Speaker: Jeffrey S. Vitter The University of Kansas
Time: 2012-12-10 16:00-2012-12-10 17:00
Venue: Lecture Hall, FIT Building

Abstract:

 We describe recent breakthroughs in the field of compressed data structures, in which the data structure is stored in a compressed representation that still allows fast answers to queries. We focus in particular on compressed data structures to support the important application of pattern matching on massive document collections. Given an arbitrary query pattern in textual form, the job of the data structure is to report all the locations where the pattern appears. Another variant is to report all the documents that contain at least one instance of the pattern. We are particularly interested in reporting only the most relevant documents, using a variety of notions of relevance, as well as in performance in the external memory model, where number of I/Os is a primary measure. We discuss recently developed techniques that support fast search in these contexts as well as under additional positional and temporal constraints.

Short Bio:

 Dr. Jeffrey Vitter is the provost and executive vice chancellor and the Roy A. Roberts Distinguished Professor at the University of Kansas.  As provost, Dr. Vitter is the chief academic and operations officer for the Lawrence and Edwards campuses, and he oversees strategic planning and implementation.  Before coming to KU, Dr. Vitter held a similar post at Texas A&M University.  He served as the Frederick L. Hovde Dean of the College of Science and as Professor of Computer Science at Purdue University.  He held a distinguished professorship at Duke University, and served at Duke as chair of the Department of Computer Science.  Before that he progressed through the faculty ranks and in leadership roles at Brown University. 

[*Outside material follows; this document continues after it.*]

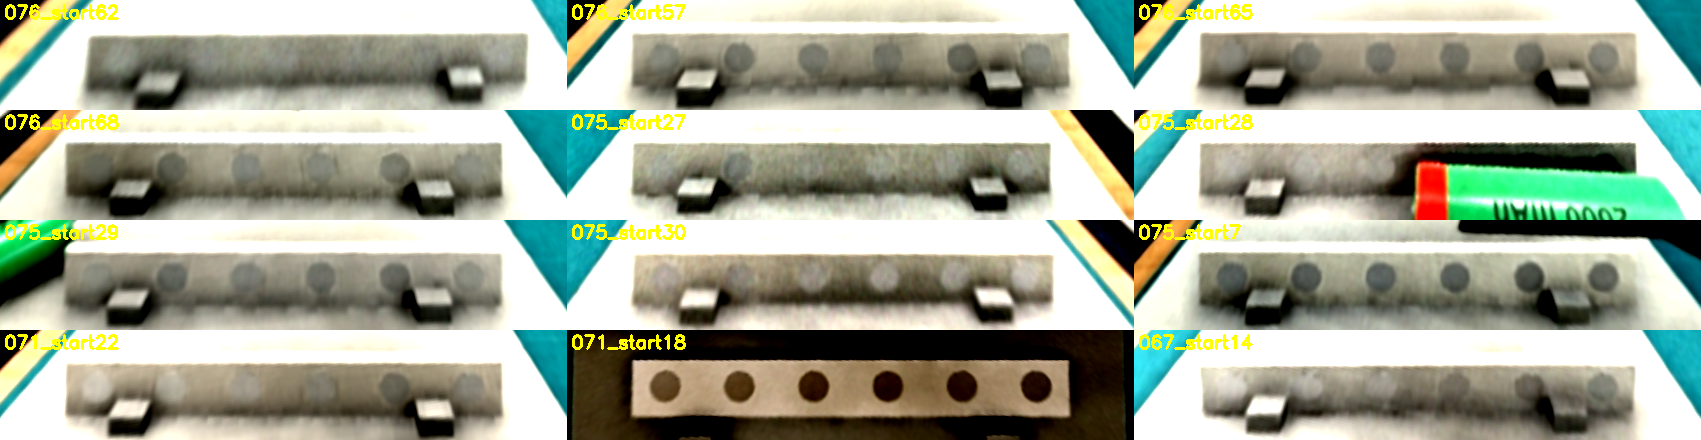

Dr. Vitter’s educational degrees include a B.S. with highest honors in mathematics in 1977 from the University of Notre Dame; a Ph.D. in computer science in 1980 from Stanford University; and an M.B.A. in 2002 from Duke University.

 Dr. Vitter’s research deals with the algorithmic aspects of processing, compressing, and communicating  massive amounts of information.  He has done much work in external memory algorithms, compressed data structures, data compression, machine learning, and databases.  He has been elected a Fellow of the Guggenheim Foundation, the American Association for the Advancement of Science, the Association for Computing Machinery, and the Institute of Electrical and Electronics Engineers.  He was named a National Science Foundation Presidential Young Investigator and is a Fulbright Scholar. He has over 280 book, journal, conference, and patent publications.  He is an ISI highly cited researcher with a Google Scholar h-index of 60.